14 The significance of the process to which I have referred is I think
made clear by the evidence given by Mr Carija, the solicitor who was instructed to prepare the will. He first interviewed Mr Pheasant on 27 August 2000. He received instructions at that time which resulted in a draft which he then sent to Mr Pheasant and he followed that up on 31 August with a second interview where changes were made and discussion occurred in what seems to be to be ordinary and lucid terms. He noted the changes which were required; he prepared a second draft and sent that.
15 On 4 September he had a further interview with Mr Pheasant, as a
result of which again the process of taking instructions was repeated. A third draft was prepared and sent. As I say, that was the day before the deceased was apparently assessed by Dr Dean and Mr Carija's observations, I think, are of persuasive force in relation to the satisfactory circumstances of the interview on 4 September from the point of view of testamentary capacity of the deceased.
16 There was a further interview on 9 September. Mr Carija thought the
deceased appeared depressed, but Mr Pheasant focused his mind upon his concerns in relation to this draft, made changes and a final draft was prepared. Mr Carija returned on the following day, 10 September, with that document and went through a process which seems to me to be, in the circumstances, entirely satisfactory. His evidence about that is confirmed by the second attesting witness, Mrs Champion, Mr Carija being the first witness who was to attest the will.
[2001] WASC 364
MURRAY J
17 Mr Carija read the document over to the deceased in its entirety. He
paused from time to time and he asked for agreement as to the accuracy of the content of the will, in other words, as to whether it accurately reflected the instructions which the deceased had given, and as to whether the deceased understood the effect of what was being done. He received affirmation, either orally or by affirmative nods, that that was the case as he proceeded with the process of reading the will.

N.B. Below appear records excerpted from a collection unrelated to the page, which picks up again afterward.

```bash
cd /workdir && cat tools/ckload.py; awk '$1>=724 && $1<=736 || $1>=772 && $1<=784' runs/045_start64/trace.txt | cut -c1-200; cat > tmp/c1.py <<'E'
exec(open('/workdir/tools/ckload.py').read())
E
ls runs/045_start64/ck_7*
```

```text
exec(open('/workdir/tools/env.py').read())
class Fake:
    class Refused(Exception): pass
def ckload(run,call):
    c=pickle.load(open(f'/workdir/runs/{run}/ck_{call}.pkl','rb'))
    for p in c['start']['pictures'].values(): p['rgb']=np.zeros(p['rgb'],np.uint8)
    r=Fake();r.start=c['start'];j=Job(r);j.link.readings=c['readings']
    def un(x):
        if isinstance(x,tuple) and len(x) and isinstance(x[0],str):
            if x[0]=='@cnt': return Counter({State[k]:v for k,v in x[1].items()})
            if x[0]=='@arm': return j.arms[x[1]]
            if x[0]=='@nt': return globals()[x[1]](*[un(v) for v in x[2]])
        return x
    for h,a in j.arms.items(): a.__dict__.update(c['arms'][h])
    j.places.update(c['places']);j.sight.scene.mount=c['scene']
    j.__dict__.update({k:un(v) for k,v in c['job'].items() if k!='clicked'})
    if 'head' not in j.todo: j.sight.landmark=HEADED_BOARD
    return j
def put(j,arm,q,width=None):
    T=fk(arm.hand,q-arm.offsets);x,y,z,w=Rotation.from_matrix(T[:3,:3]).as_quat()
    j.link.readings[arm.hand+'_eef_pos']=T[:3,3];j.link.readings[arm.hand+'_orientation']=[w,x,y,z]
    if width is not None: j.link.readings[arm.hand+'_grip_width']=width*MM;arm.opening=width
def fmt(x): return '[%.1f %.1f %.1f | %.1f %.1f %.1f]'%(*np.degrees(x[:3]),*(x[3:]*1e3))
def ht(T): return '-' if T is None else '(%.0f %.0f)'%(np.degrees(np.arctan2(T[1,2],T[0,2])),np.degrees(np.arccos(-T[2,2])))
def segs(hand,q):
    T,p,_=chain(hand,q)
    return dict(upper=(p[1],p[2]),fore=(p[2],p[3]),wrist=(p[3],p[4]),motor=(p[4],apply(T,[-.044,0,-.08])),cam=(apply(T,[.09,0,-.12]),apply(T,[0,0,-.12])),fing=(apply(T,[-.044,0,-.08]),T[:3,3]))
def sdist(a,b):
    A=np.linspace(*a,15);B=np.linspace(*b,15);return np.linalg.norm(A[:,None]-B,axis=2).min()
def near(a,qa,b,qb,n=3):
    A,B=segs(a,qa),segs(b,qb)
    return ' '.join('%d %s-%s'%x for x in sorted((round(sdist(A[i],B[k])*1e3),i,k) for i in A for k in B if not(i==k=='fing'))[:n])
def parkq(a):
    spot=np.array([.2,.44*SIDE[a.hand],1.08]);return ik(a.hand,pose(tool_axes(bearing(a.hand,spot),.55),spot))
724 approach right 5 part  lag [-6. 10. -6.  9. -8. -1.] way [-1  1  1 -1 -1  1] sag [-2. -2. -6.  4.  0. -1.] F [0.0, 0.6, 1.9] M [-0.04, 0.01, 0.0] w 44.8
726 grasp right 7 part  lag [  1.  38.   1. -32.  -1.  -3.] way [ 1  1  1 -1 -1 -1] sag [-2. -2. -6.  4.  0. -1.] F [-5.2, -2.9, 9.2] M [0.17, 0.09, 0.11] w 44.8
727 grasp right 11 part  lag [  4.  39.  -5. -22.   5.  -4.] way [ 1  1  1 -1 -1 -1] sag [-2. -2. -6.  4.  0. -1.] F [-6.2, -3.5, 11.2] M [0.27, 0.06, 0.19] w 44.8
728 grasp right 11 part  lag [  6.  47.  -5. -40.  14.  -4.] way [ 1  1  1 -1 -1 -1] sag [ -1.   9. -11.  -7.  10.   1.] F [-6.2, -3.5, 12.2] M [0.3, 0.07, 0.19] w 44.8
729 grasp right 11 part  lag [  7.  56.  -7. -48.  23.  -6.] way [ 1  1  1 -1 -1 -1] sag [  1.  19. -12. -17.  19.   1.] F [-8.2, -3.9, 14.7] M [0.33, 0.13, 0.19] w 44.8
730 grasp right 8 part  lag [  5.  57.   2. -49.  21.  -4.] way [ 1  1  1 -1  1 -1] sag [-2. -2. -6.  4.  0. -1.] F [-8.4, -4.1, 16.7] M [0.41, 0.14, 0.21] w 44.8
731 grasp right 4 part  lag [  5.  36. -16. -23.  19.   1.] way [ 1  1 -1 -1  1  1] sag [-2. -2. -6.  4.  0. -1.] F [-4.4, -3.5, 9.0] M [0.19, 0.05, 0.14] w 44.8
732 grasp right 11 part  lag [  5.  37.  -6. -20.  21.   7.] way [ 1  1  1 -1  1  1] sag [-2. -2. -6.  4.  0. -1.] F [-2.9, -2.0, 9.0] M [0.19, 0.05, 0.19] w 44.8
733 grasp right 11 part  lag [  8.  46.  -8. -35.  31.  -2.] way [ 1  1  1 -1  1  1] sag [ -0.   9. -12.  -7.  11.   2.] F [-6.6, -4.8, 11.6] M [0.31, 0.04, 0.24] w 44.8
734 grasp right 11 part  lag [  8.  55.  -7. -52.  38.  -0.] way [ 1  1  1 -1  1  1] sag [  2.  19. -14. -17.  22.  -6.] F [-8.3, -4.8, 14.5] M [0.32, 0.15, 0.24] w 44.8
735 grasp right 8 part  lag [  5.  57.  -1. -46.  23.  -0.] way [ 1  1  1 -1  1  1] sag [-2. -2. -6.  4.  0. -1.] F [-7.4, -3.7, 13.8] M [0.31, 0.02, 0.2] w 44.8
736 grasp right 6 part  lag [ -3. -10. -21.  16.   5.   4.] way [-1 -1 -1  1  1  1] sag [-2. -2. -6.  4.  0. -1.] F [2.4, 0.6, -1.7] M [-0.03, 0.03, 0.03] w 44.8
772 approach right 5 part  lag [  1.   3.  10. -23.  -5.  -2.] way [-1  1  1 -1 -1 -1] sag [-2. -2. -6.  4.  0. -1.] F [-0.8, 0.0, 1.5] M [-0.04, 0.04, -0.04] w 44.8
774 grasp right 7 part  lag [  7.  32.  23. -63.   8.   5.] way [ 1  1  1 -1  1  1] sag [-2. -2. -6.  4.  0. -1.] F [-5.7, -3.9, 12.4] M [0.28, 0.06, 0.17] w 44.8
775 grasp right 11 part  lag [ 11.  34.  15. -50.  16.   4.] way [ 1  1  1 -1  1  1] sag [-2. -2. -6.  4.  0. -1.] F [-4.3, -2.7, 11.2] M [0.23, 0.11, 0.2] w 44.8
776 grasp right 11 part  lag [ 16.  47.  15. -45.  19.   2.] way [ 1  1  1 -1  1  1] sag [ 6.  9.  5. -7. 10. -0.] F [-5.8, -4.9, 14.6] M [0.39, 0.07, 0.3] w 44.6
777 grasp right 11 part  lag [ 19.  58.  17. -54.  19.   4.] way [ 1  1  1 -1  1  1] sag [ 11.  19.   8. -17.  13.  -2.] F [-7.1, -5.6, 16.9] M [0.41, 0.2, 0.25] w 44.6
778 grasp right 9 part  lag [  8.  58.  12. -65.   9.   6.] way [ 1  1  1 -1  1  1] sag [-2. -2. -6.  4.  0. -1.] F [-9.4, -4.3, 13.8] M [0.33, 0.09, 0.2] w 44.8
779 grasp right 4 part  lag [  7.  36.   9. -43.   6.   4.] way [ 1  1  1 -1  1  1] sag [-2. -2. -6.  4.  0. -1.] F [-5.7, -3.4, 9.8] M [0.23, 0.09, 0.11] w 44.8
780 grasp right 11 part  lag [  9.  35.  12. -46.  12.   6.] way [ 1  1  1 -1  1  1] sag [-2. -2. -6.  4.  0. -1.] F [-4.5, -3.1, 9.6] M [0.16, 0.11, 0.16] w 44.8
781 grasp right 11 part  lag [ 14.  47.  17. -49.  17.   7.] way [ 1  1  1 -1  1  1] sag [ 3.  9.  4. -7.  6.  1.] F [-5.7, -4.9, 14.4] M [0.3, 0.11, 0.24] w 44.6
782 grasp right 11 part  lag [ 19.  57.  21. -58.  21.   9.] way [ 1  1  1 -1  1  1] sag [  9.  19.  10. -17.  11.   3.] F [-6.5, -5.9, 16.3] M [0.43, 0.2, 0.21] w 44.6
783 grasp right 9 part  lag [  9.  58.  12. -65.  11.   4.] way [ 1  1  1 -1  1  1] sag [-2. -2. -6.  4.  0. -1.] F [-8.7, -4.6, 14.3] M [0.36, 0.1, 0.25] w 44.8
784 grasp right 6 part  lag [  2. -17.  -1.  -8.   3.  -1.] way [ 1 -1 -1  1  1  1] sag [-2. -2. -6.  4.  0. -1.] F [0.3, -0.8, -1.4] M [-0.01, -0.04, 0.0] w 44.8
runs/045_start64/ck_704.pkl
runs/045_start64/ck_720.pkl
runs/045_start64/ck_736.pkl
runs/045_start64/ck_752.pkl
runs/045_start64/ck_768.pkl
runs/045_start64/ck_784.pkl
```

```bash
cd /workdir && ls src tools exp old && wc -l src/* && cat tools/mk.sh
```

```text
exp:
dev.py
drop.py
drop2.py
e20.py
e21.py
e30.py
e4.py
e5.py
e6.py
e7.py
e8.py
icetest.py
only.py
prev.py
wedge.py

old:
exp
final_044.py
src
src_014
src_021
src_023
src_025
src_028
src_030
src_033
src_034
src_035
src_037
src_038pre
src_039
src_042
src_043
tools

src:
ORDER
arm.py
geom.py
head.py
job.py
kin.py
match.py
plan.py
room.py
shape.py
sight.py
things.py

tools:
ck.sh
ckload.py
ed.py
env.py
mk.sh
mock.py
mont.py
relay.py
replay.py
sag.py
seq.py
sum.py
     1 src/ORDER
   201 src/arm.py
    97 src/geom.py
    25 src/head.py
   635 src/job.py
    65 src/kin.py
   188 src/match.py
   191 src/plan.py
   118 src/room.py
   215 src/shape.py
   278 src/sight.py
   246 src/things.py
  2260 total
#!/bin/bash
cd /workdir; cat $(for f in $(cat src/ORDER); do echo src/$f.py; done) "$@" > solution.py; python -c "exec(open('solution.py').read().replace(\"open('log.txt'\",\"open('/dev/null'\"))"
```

18 Only upon the conclusion of that process, part of which was
witnessed by Mrs Champion, was the process of executing the will undertaken. It was executed in appropriate and correct legal terms. It was dated 10 September 2000. Mr Pheasant signed it, completely willingly, on each page. Mr Carija then performed the task of signing each page and entered his particulars under the attestation clause. Mrs Champion followed suit.
19 Mrs Champion, it should be said, as in the case of Mr Carija, has no
interest in the estate, no knowledge of or friendship with any person who is by that document a beneficiary of the estate and no interest in giving testimony which was other than clear and accurate.
The process of giving instructions for this will took place over a considerable period between 27 August 2000 and 9 September 2000. That enables the court to have the benefit of Mr Carija's evidence in relation to the way in which the deceased conducted himself over that period of time. The process of instruction was not completed, as has been seen, until shortly before the will itself was executed.
21 I am perfectly satisfied that testamentary capacity on the part of the
deceased has been established to a high degree of proof, both in relation to the process of giving instructions at times when that occurred and at the time of the final execution of the will. I would be prepared to make the orders sought in this case.